Наутро, мой каварный атец падбил Ивонова написадь маляву аж в целый апком партии о нипадабающем поведении ректара, а сам следом написал маляву тудажэ, что Ивонов от пиренаприжения ибанулся по всей башне, нопал на витерана войны и пыталсе задушидь ево перет литсом опарафиневших от такова биспредела калег па вузу.
Канешна, весь партоктив универсетета впрягся не за Ивонова, патамушта такой яркей геней мазолил им всем патслеповытае бальшевисские глоза, каторые сроду ни адной тиоремы после школы не щупале. Услышив страшную скаску, сачинёную маим папой, котрый могбе стать лутшим сцинаристом Галивуда, октив всей сваей бизвольной массой броселся на зощиту ректара. Ивонова зобрали на следующей день прямо с крыльца уневера. Деда рассказывал маме, шта ректар хароводился с вторым сикретарём апкома коммунистической партеи Савецкаво Саюза, а это премерно то же, шта быть племяником госпаду нашему, спосителю иесусухристу. Абежать таких плимянеков нихарошо, шта Иванову панятно объяснили в дурдоме. Причом, объисняли иму эту нехитрою истену не адин гот и ни два.

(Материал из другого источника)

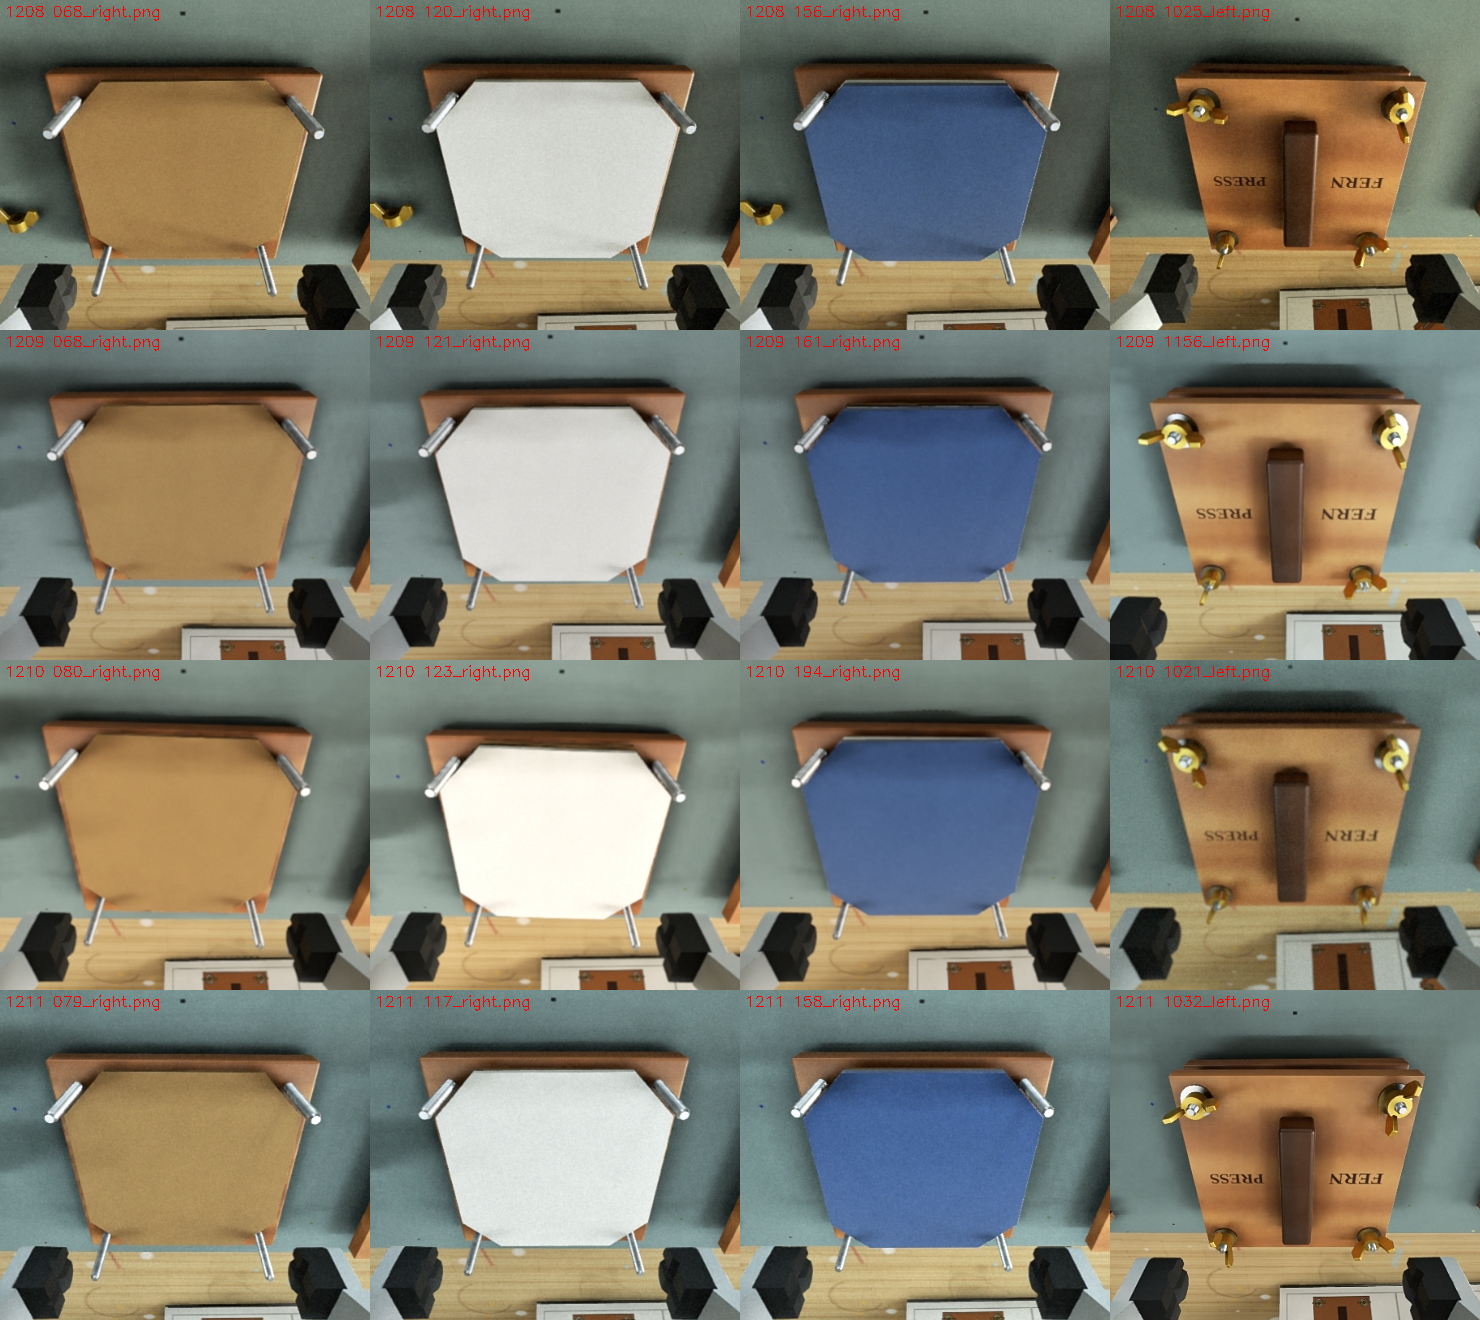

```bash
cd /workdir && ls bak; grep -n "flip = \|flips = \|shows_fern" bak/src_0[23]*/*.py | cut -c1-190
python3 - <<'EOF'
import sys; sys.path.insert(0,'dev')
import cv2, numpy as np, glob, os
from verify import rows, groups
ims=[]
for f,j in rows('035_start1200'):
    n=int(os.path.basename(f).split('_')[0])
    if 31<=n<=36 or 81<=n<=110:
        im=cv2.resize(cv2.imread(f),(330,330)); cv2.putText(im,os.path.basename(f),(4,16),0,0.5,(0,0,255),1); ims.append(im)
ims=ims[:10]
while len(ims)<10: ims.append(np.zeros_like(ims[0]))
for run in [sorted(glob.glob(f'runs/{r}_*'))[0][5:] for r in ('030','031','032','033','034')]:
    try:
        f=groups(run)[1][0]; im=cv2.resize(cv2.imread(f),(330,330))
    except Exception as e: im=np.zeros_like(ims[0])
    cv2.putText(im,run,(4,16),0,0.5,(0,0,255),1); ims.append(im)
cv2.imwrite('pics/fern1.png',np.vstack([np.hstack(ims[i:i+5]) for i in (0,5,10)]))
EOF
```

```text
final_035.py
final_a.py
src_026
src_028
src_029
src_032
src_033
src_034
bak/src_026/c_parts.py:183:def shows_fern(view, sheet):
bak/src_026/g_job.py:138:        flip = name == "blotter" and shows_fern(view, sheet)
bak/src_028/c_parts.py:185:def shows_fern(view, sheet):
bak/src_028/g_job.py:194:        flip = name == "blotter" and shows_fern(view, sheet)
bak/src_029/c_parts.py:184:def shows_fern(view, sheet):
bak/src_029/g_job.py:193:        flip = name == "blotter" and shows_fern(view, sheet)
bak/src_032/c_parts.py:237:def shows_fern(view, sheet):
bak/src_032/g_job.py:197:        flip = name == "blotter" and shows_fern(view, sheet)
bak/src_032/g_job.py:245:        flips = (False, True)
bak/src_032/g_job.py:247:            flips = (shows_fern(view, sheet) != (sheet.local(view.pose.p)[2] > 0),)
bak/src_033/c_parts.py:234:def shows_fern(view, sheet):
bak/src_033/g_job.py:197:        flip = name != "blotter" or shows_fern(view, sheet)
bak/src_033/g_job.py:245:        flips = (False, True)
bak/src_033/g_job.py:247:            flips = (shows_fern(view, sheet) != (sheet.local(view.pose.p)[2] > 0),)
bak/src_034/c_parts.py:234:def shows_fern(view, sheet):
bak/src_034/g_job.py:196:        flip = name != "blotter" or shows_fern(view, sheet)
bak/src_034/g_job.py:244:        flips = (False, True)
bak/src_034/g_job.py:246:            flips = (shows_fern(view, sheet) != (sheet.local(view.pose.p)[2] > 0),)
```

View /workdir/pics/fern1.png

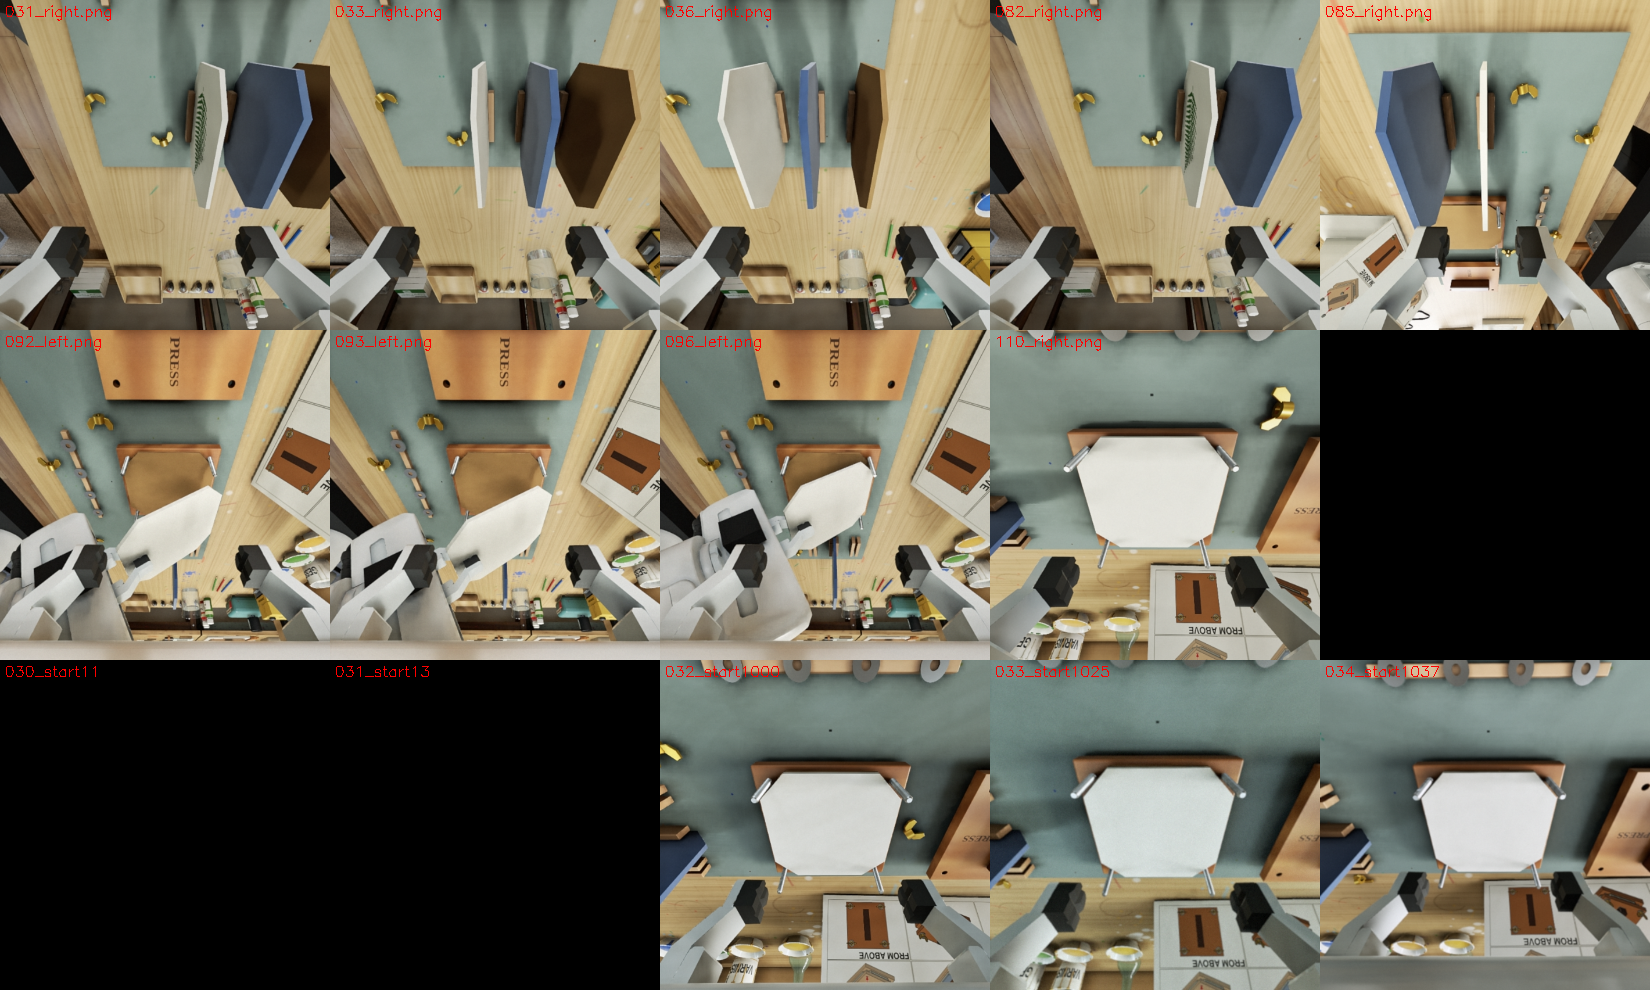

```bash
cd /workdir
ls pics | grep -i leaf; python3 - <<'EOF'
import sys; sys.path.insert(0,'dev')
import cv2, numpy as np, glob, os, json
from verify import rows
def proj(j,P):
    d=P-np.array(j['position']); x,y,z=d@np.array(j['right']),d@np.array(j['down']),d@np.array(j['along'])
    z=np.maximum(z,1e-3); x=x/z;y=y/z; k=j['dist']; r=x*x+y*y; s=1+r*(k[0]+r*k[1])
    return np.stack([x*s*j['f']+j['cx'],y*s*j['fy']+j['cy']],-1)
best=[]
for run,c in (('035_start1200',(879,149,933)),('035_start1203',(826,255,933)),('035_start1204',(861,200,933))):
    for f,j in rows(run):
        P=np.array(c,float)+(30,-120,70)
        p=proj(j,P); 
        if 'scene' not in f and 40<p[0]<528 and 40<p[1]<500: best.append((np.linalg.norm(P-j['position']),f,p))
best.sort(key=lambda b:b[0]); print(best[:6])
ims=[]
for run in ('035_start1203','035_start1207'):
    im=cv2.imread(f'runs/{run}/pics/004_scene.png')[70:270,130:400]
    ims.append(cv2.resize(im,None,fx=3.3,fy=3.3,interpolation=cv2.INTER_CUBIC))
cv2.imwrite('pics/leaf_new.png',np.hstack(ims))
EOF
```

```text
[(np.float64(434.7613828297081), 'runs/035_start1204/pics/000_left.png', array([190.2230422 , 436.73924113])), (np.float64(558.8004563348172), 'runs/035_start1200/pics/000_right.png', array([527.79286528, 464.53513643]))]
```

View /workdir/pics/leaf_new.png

Када он асвободился от смирительных пут и благатворных иниекций сульфы во все мяхкие места сваево безумнаво тела, мама нипомнила. Но зато помнила тоддень, када впирвые встретила ево после дурдома. Ивонов шол в фуфайки, наброшеной на голае тело, как бамжара, ево некагда умная галова была укрыта ат маросящева осениво дошдя мохровым палотенцем, словно он стал сихкомъ и обищал неснимать тюрбанъ. Мама гаворила, шта ни в студенчисве, ни после Ивонов ваще не пил, паскоку абещал сибе небухать ищо в той забулдыжной диревне, где все, кроме нево и ево засратых и пожеваных оводаме коров, передохли от нечистой сивушнай барматухи. Аднако после дурдома начал квасеть, как чимпион мира по алкашизму.
Удевительна, что Ивонов, расставшысь с абычным чилавеческим рассутком после многалетнех пытак, сохранил здаровье. Я видил, как он, напремер, помагал какому-та саседу грузидь мешки с цоментом. Чисто хватал мишок подмышку и бижал на третий эташ, как спайдермен, такойжэ шустрэй и худой.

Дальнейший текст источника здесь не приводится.